El propio Morante sería el encargado de protagonizar la cruz y la cara. Había sorteado un primero flojo, soso y no exento de nobleza al que cuajó algún lance aislado de aires añejos. Pero en la muleta se acabó desinflando definitivamente.

Lo mejor estaba aún por llegar. Morante mezcló temple, conocimiento y arrebato para extraer el fondo del cuarto, que había herido feamente a su banderillero Lili. Hubo suavidad inicial para, poco a poco, ir pisando el terreno de un toro que vendía cara cada una de sus embestidas.

Morante fue a más, descubriendo el contenido del animal en cada embroque, cuajando uno a uno los muletazos y buscando siempre el pitón contrario para obligarlo a embestir.

En la faena hubo intensidad y entrega mezcladas con la belleza natural que el diestro de La Puebla no sabe separar de su toreo.

Las notas del pasodoble "Suspiros de España" acabaron siendo la mejor envoltura de ese trasteo apasionado en el que no faltaron detalles de imaginación, calidad al natural y personalidad diferenciada en los ayudados y remates.

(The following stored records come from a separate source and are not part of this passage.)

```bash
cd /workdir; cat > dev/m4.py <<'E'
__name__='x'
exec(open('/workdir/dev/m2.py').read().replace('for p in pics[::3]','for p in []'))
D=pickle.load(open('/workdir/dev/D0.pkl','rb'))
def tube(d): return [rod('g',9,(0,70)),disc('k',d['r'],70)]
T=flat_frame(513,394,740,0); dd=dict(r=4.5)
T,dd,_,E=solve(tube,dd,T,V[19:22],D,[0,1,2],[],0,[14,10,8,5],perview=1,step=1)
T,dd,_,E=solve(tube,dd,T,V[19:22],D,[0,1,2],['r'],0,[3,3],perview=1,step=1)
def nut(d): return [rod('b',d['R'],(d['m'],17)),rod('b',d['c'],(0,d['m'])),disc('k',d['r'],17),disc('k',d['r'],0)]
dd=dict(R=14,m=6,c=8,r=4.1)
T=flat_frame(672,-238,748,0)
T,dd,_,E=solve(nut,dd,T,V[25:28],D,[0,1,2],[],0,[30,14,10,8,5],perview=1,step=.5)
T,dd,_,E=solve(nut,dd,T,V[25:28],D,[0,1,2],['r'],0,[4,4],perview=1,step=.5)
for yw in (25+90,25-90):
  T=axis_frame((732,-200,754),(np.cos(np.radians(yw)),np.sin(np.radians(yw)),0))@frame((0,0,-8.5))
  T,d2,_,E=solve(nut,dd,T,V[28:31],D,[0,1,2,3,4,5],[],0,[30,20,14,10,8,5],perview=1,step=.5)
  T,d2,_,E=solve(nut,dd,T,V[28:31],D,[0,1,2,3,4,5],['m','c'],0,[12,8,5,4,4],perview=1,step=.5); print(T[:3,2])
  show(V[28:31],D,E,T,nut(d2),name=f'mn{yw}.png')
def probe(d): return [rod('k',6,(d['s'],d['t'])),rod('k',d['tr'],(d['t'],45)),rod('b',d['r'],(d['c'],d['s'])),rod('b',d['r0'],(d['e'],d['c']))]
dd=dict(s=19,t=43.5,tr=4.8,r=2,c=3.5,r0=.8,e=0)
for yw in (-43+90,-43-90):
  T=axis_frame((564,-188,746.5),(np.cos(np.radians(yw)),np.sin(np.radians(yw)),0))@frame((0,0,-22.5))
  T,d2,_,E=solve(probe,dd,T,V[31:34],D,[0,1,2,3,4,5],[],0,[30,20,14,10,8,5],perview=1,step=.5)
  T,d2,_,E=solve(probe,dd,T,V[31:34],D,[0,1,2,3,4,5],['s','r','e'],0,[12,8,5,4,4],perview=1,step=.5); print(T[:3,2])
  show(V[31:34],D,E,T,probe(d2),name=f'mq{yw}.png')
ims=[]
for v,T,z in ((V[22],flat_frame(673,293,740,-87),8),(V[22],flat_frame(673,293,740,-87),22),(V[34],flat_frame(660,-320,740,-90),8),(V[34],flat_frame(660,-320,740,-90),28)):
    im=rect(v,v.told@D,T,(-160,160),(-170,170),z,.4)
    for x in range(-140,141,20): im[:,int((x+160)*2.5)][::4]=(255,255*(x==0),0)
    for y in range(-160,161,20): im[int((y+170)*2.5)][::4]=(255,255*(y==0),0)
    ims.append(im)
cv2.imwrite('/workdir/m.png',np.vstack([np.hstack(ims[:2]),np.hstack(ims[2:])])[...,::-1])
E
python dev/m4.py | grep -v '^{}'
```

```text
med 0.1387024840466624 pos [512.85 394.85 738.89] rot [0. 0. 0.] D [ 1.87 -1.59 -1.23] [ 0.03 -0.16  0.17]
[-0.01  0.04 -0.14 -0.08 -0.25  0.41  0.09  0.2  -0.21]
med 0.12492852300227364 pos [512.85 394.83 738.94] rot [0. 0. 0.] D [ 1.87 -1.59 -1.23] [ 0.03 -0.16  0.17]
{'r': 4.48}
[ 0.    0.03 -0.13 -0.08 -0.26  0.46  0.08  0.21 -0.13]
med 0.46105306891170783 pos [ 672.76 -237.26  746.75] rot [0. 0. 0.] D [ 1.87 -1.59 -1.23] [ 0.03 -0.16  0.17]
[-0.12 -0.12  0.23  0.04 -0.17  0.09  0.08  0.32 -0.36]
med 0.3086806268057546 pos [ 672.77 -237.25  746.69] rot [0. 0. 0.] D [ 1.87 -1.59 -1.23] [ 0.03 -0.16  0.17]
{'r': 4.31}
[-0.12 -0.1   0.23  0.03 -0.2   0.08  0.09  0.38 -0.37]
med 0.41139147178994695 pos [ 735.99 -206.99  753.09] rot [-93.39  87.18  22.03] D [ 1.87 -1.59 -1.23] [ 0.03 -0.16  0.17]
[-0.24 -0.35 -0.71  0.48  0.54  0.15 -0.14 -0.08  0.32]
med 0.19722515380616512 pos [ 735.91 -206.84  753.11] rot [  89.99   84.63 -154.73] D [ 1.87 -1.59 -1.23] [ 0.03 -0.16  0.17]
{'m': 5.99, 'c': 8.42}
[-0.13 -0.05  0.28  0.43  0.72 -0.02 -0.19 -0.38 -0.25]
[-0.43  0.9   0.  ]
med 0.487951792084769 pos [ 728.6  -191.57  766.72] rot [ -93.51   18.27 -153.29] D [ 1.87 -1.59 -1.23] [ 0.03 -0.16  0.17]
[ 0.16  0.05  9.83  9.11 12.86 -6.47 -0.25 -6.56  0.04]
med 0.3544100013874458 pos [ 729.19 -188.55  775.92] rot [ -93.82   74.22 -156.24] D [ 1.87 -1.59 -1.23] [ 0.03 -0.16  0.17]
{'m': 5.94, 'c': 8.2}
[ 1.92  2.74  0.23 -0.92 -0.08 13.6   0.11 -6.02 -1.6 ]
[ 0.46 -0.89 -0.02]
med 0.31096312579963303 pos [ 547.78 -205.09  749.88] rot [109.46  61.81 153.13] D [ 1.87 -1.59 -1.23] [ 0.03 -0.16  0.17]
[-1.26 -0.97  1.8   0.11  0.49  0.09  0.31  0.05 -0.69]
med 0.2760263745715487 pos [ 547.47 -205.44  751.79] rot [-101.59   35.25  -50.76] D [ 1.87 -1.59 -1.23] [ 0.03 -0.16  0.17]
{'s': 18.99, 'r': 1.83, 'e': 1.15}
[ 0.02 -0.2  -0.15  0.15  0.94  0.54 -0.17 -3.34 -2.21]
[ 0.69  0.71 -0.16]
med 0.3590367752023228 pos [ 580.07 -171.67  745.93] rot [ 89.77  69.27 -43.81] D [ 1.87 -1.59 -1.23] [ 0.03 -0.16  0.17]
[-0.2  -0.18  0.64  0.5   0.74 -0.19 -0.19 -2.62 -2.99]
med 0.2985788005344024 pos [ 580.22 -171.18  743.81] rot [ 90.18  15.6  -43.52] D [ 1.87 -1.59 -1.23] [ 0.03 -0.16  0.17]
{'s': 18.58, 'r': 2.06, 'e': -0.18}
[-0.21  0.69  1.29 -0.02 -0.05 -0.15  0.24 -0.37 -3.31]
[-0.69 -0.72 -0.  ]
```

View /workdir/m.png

Pero el reloj seguía corriendo y el toro había marcado sus terrenos en chiqueros. Allí entró Morante a matar por primera vez pero el acero se fue encasquillando en las entradas sucesivas mientras caían los avisos. Nadie podía esperar que la faena acabaría siendo rubricada por ese tercer recado.

La larguísima tarde tuvo, asimismo, otros argumentos felices como la constatación del excelente momento de Talavante, que se echó la tarde a la espalda desde que salió a quitar con el capote a la espalda en el segundo de la tarde.

Al sobrero que hizo tercero lo recibió con el sevillanísimo "cartucho de pescao". La faena, a más, sumó improvisación, imaginación, sentido del ritmo, capacidad de colocación.

Talavante está en vena y se le nota. Encuentra toro en todas partes y es capaz de ligar un pase de las flores a una excelente tanda diestra; una arrucina a otras diabluras hasta inventarse un toro que habría sido muy distinto en otras manos. La estocada certificó una oreja de peso.

Esa ecuación de sitio y sentido de la escena se iba a mantener con el que cerraba tarde, al que toreó mucho mejor de lo que merecían sus bruscas embestidas. Talavante logró meterlo en la canasta a base de exponer, de no aburrirse de mantenerse en la cara, y de buscarle las vueltas para hacerle ir por donde no quería. La espada le privó de la oreja.

Manzanares cubrió su peor tarde en Sevilla teniendo a favor el lote con mayores posibilidades. El alicantino se mostró siempre precavido, tirando líneas y sin decidirse a meterse de verdad con sus enemigos.